29 мая глава государства и его семья спешно прилетели на вертолете в Баден-Баден к генералу Массю. Старый рубака был в свое время отозван де Голлем с поста командующего в Алжире. Я познакомился с ним еще будучи бургомистром, после того как он стал главнокомандующим французскими войсками в Германии. Это было скорее безрассудство, чем настоящее бегство. Когда его верный военачальник, которого никто не предупредил о прилете президента, встретился с ним в Баден-Бадене, де Голль сказал, что теперь все пропало, все заблокировали коммунисты. Тогда возник вопрос, может ли он отправиться в Страсбург. Он согласился лететь в Коломбэ, а на другой день уже вернулся в Париж. Версию, согласно которой де Голль хотел устроить путч, я считаю неверной — у него просто сдали нервы. Массю позднее говорил: «Если бы президент остался в Баден-Бадене, это бы означало катастрофу, из этого получился бы второй Варэн» (намек на арест бежавшего во время французской революции Людовика XVI).

Трудно представить себе де Голля в своего рода эмиграции именно в Германии. Трагикомическое положение: начальник советской военной миссии в Баден-Бадене сообщил генералу Массю, что Москва доброжелательно относится к сохранению режима.

В Париже, где коммунисты больше успокаивали других, чем делали революцию, произошли многолюдные контрдемонстрации консервантов, которые помогли изменить обстановку. Было объявлено о проведении новых выборов. Премьер-министра Помпиду, после того как он благодаря своему хладнокровию спас режим, де Голль больше не хотел видеть во главе правительства. Его сменил Кув де Мюрвиль. Для этого блестящего знатока всех хитростей государственной власти это явилось последней короткой остановкой перед тем, как он покинул правительство. Его преемником в министерстве иностранных дел стал голлистский архангел Мишель Дебре, с которым я, к удивлению многих, неплохо ладил. Референдум, состоявшийся весной 1969 года, по вопросам децентрализации и реформы сената де Голль назначил, очевидно, в предчувствии отставки. После того как стал известен результат, он, ни с кем не попрощавшись, уехал в Коломбэ. Один из последних творцов военного и послевоенного порядка в Европе, сохранивших ее народам чувство национального достоинства, оставил свой штурвал. Нам он напомнил, что мы все же что-то собою представляем. Несмотря на разочарование, которое он доставил нам и всем европейцам, он позволил себе надеяться, что утопия о вечно мирной Европе осуществима.

Можно было предположить, что де Голль не долго проживет после «расставания» с властью. Весть о его смерти в ноябре 1970 года тронула меня до глубины души. Из-за болезни я не смог поехать на траурные мероприятия. В январе 1971 года, когда я в очередной раз приехал в Париж, я сказал: «По пути сюда сегодня утром недалеко от поля битв злополучных войн я посетил могилу человека, который, как никакой другой государственный деятель, осознавал горький опыт нашей общей истории и, вероятно, именно поэтому смог стать одним из создателей переходящего в дружбу взаимопонимания между нашими народами».
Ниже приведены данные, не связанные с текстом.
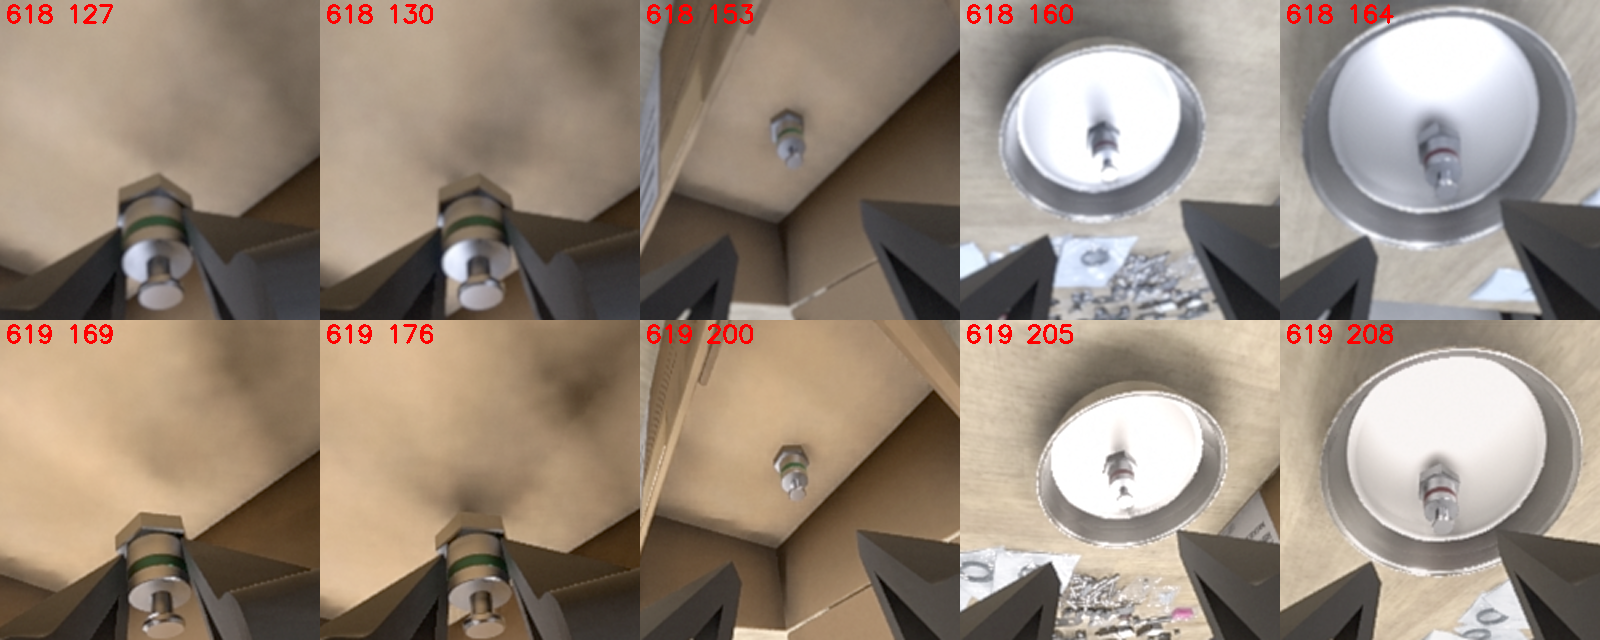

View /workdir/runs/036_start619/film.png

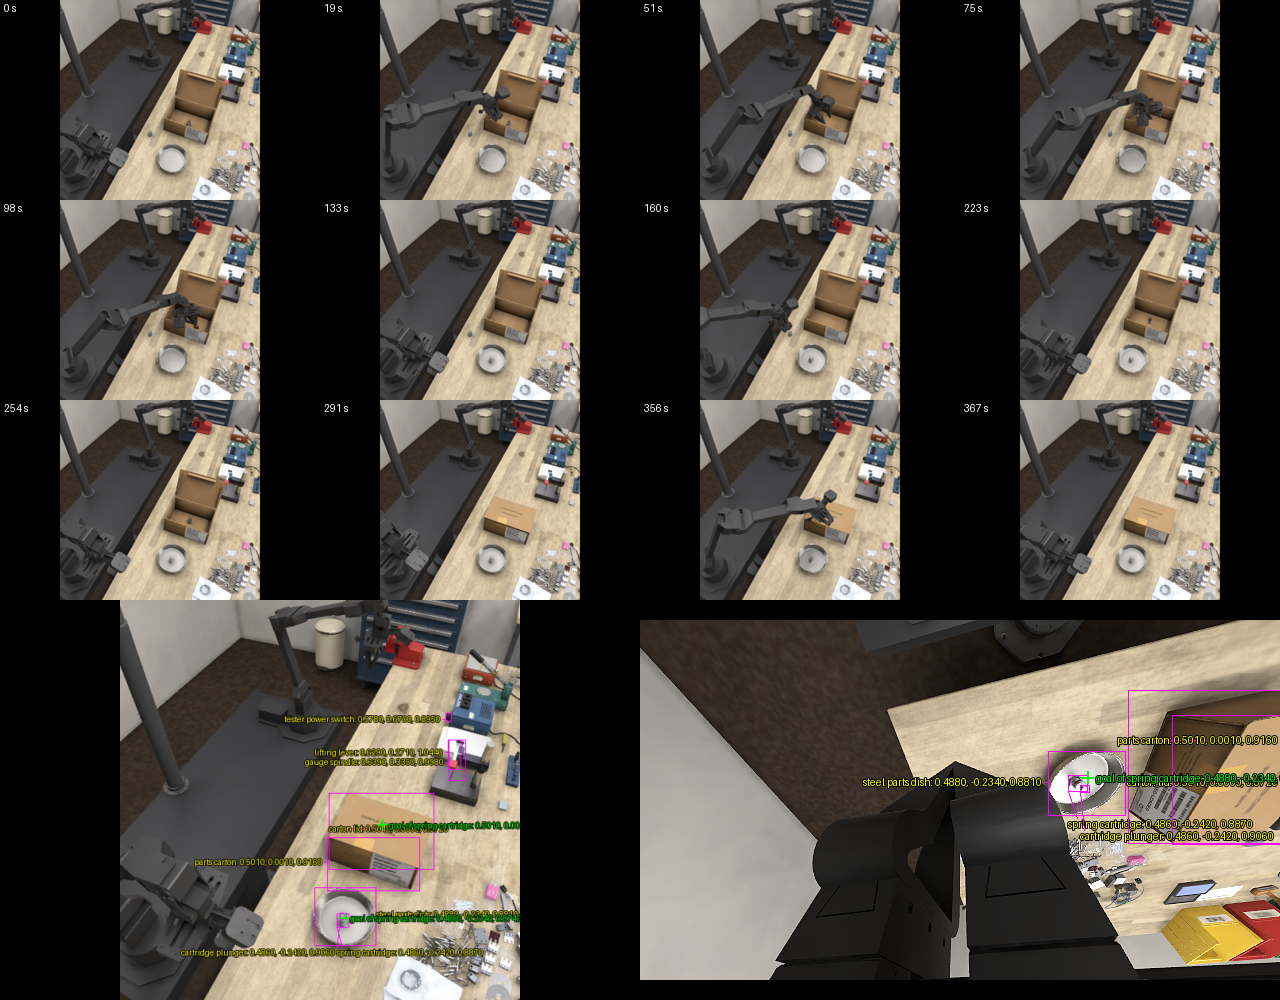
На эту германо-французскую консультативную встречу я приехал поездом. В то мрачное зимнее утро я стоял у скромной могилы в Коломбэ-ле-Дёз-Эглиз. Спустя годы мой путь привел меня и к большому лотарингскому кресту, поставленному за деревней в память о французе с непростым характером, о единственном в своем роде европейце, стоявшем между прошлым и будущим, человеке, который всеми своими чувствами был ближе к единой Европе, чем все те, кто хотел чересчур быстро и чересчур прочно приспособиться к послевоенному ландшафту.